Louganis had retired from competitive diving in 1988 and has been pursuing an acting career. Louganis made his disclosure about AIDS in a television interview that will be broadcast today on the ABC program “20/20.” According to a transcript of the program, Louganis said he tested positive for the AIDS virus before the 1988 Summer Olympic games in Seoul.
“With Greg,” Grauman said, “there was a lot riding on his marketing success. Would Wheaties and other major commercial marketers have picked him up if he had come forward earlier and said, ‘I’m gay’ ?”
When Louganis publicly discussed his sexual orientation at the Gay Games in New York, the gay community celebrated an openness rare for the sports world. Now, said Lee Klosinski of AIDS Project Los Angeles, gay men are once again reminded of “the relentlessness of the epidemic.”
“This just contributes to the collective grief that we feel.

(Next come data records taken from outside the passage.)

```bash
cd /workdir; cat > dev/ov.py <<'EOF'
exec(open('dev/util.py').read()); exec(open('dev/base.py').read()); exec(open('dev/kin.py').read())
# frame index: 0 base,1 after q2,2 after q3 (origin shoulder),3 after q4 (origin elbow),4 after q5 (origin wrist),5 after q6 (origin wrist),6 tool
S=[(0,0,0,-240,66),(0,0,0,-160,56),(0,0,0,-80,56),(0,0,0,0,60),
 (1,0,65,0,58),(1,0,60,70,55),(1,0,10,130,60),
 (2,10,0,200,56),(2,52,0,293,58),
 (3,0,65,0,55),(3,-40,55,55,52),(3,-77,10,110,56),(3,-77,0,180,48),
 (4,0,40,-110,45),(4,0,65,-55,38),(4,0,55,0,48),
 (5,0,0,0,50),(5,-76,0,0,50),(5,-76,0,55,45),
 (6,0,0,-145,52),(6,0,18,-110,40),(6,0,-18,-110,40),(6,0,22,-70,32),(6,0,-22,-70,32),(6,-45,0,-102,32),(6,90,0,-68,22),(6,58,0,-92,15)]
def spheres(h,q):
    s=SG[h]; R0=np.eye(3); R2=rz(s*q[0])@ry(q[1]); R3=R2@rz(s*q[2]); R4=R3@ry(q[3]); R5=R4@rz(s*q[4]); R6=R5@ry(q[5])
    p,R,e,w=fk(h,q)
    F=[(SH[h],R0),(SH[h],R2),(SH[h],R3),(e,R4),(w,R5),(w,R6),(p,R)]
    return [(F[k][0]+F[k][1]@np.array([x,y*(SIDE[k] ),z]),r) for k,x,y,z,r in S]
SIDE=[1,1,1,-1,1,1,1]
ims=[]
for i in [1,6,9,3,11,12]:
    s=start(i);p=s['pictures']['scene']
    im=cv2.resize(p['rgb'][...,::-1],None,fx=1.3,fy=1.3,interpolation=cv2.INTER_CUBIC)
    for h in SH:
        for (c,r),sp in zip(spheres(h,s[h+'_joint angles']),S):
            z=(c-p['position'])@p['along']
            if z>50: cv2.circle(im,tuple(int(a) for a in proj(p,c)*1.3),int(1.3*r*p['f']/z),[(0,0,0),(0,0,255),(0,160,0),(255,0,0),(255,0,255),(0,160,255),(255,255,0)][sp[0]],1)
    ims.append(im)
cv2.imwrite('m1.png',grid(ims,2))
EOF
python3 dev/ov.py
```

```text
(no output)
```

It’s ‘Oh my God. Here’s another person, Greg Louganis,’ ” Klosinski said.
Louganis tested positive for HIV, the virus that causes AIDS, six months before the Seoul games. But only a few people, including his coach, Ron O’Brien, knew of the test results when Louganis cut his head on a diving board and began bleeding during the games’ preliminary competitions.
News accounts this week have focused much attention on the incident, raising questions of pool contamination and whether Louganis had a responsibility at the time to tell Olympic officials that he had HIV.
“Unfortunately, what’s getting missed so far is the fact that Greg Louganis showed the world you can be HIV-positive and be the world’s best,” said Daniel Wolfe of Gay Men’s Health Crisis in New York. “That should be the message people take home with them.”
Lorri L. Jean, executive director of the Los Angeles Gay and Lesbian Community Services Center, expressed dismay at the tone of discussion of the pool injury.
“I think that’s just outrageous,” Jean complained. “Not only are they blaming the victim, but it is not the responsibility of individual athletes to advise groups like the Olympic Committee or whatever about their HIV status.
“The (committee) should be prepared already,” Jean continued. “Because the truth is . . . there are hundreds of thousands of people who don’t know what their HIV status is who are positive.”
The doctors who treated Louganis for his head cut tested negative for HIV when the U.S. Olympic Committee later learned of Louganis’ condition. And AIDS experts said this week that it is extremely unlikely that the virus could be transmitted through chlorinated pool water.
Calling Louganis “the greatest diver there ever was and will ever will be,” UC Berkeley diving coach Phil Tonne concluded, “We wish him well.”
Times staff writer Frank Williams contributed to this story.